A quoi ressemblera le bureau de demain ?

Douleurs dorsales, tensions musculaires, jambes lourdes, voire stress : travailler en position assise est responsable de nombre des maux des collaborateurs - dont les fameux troubles musculo-squelettiques (TMS) - selon des études concordantes. "Rester assis tue", tranche Wilfrid Bodet, responsable de la division Deskline chez Linak. Saisi de la problématique depuis 25 ans, le fabricant de vérins électriques et leader dans la conception d'actionneurs à l'échelle mondiale, tente d'éveiller les consciences des industriels du meuble français, en retard sur le développement des solutions de bureaux réglables électriques, déjà monnaie courante, depuis dix ans, en Allemagne ou aux États-Unis. "Nous souhaitons faire bouger les lignes et changer les esprits", reconnaît Wilfrid Bodet.
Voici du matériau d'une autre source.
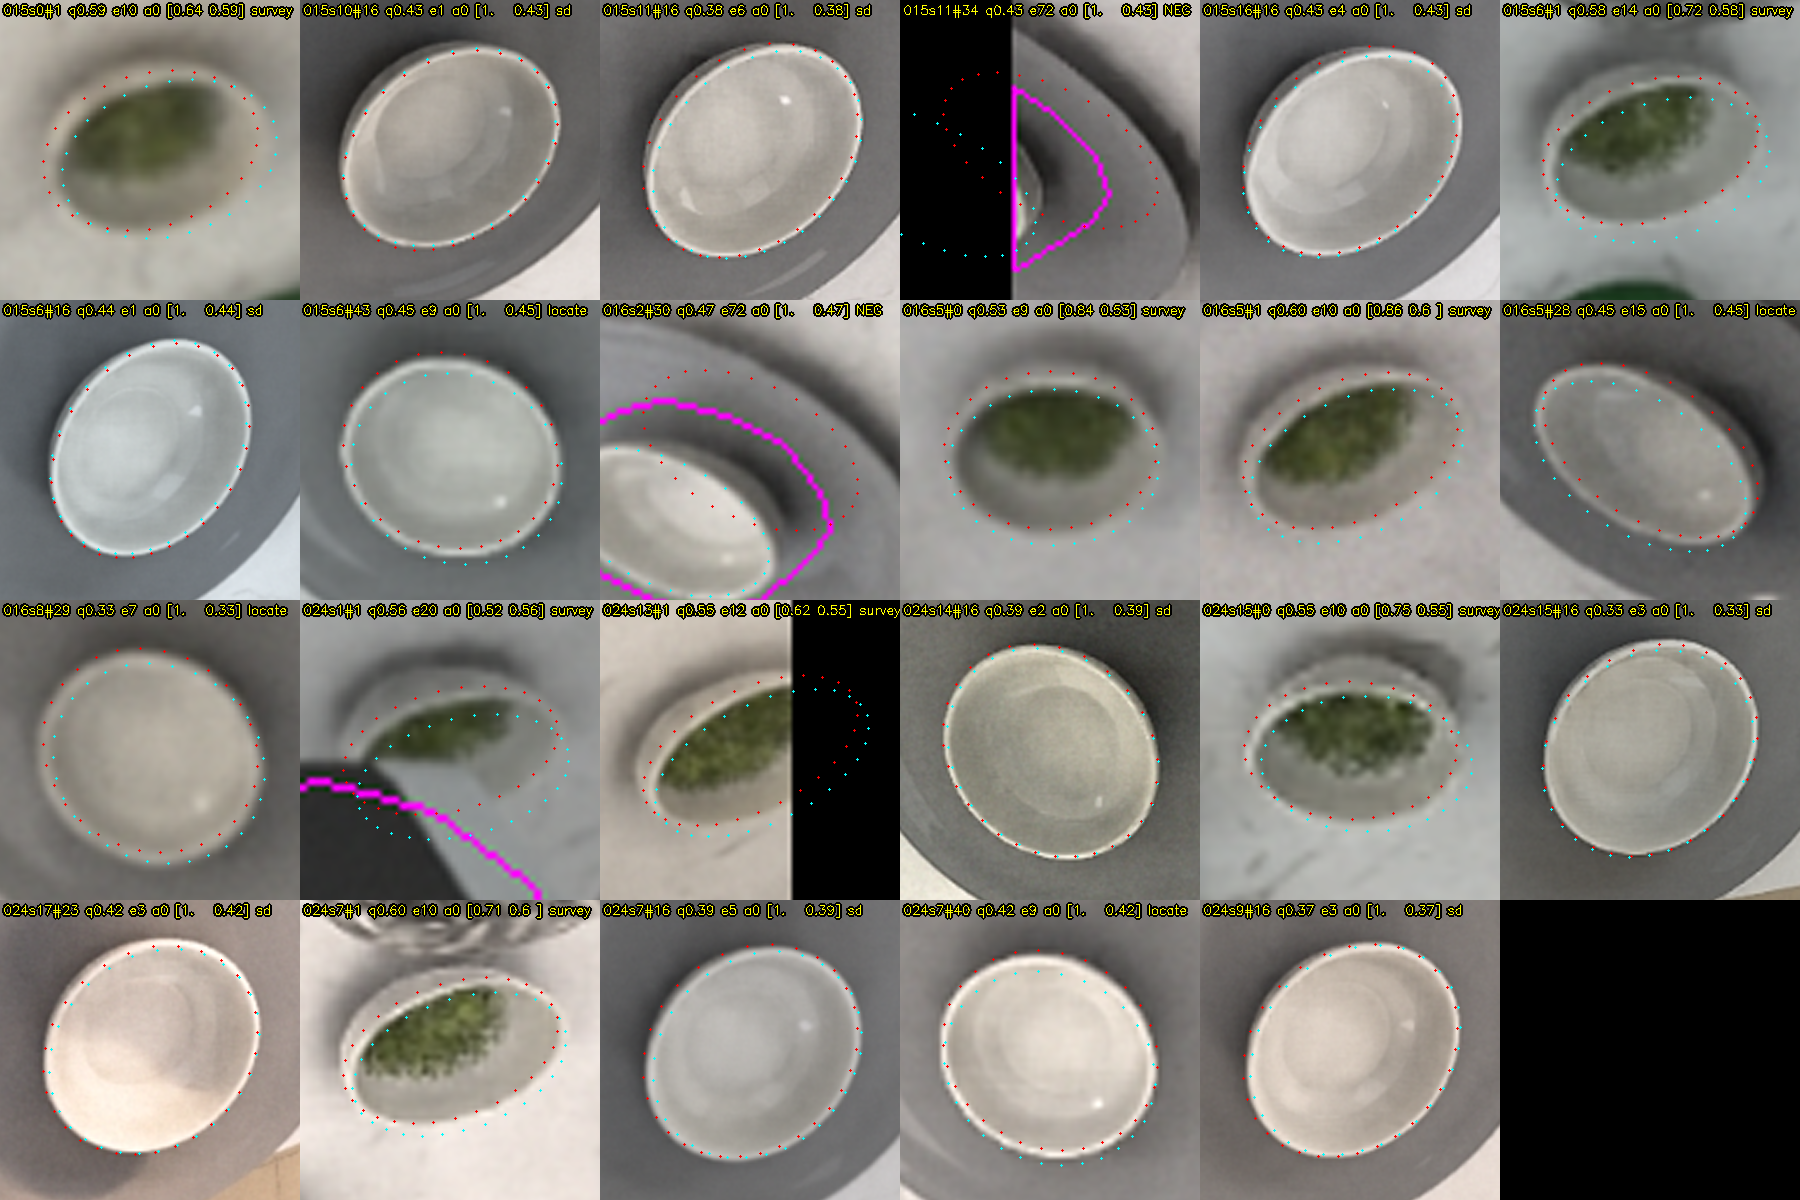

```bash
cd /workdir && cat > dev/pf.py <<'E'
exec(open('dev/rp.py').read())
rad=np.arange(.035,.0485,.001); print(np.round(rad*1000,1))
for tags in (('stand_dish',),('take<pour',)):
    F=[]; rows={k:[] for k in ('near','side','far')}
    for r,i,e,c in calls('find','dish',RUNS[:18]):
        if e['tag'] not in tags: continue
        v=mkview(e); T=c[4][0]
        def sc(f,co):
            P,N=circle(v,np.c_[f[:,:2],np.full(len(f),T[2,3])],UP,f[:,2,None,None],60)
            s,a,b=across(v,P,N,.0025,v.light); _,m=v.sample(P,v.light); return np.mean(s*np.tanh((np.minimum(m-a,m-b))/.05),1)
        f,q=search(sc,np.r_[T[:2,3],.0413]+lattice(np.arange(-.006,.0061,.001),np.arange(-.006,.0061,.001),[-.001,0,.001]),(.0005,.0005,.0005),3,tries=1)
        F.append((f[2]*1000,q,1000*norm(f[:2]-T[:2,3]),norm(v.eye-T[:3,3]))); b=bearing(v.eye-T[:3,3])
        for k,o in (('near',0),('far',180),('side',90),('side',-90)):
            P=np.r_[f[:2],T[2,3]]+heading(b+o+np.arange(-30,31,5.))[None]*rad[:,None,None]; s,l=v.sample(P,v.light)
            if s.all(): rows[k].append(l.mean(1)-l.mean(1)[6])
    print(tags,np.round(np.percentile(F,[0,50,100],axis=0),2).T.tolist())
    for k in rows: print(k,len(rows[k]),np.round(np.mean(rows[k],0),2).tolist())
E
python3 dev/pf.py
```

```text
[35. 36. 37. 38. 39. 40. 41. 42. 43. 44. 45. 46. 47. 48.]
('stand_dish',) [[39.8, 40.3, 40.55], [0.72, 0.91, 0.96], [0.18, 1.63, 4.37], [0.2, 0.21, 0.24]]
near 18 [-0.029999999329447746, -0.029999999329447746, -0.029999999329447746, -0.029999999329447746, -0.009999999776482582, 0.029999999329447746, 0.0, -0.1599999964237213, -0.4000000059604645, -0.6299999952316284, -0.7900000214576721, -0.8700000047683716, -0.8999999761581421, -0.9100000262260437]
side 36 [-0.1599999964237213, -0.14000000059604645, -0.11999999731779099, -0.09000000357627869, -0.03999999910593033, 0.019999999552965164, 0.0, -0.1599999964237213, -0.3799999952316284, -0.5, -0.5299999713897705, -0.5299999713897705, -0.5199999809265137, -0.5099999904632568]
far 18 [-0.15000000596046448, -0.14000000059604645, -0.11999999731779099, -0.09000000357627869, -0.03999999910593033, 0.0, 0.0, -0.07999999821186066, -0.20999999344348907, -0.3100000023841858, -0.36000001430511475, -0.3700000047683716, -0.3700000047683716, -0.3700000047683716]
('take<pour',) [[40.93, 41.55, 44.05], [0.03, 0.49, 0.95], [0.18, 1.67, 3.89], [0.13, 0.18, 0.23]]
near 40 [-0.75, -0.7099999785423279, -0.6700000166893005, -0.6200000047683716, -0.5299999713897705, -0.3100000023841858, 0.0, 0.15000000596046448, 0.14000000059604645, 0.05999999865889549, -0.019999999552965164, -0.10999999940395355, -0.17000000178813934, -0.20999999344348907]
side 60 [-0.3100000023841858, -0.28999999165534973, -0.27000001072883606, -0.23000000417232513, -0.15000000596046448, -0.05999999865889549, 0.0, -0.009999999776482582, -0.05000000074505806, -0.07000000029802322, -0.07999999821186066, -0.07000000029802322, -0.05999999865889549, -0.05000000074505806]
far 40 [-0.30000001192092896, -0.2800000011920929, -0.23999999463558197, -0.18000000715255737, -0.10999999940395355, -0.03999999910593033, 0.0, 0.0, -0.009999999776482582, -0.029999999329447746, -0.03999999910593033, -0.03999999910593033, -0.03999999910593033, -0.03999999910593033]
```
Carte blanche pour le bureau de demain

Fort de son expérience internationale, Linak a lancé, en 2014, une campagne en faveur des bureaux assis-debout. Action emblématique : l'organisation d'un concours auprès des étudiants de l'école de design Nantes Atlantique pour la conception du bureau du futur. Carte blanche a été donnée à 10 designers en herbe, de mars à fin juin 2014 : pendant quatre mois, ceux-ci ont planché sur leur concept et l'ont fait évoluer sous l'impulsion d'un jury composé d'un ergonome, d'un industriel du mobilier de bureau et des experts Linak.

Un seul sera finalement désigné gagnant, en juillet dernier : le bureau Wavo, conçu par Valentin Joubert et présenté lors du salon Orgatec. "Ce bureau nous a séduits, indique le responsable de la division Deskline, car il répond aux problématiques du travail bureautique moderne des salariés de l'Hexagone, notamment la nécessité de s'isoler lorsque l'on travaille en open space, grâce à une paroi phonique". Épuré, ultra-connecté, le bureau est doté d'un système d'éclairage intégré à la paroi, et bien sûr, d'une solution de réglage de la hauteur de la table de travail.


Si le bureau Wavo n'a pas encore séduit les industriels, il coïncide avec une tendance forte de réduction des coûts attendue par les entreprises. "Même si l'on estime le surcoût d'un bureau ergonomique - chaise comprise - à 1 000 euros, ce modèle répond à des contraintes légales, comme le coût du foncier", analyse Wilfrid Bodet. "À Paris, le taux de présence des collaborateurs dans les entreprises est de l'ordre de 60 à 65 %, il y a donc une forte proportion de bureaux inutilisés, d'où l'utilité de bureaux électriques, non attitrés et réglables à votre morphologie, argue le spécialiste. Résultat : un gain d'espace... et donc d'argent.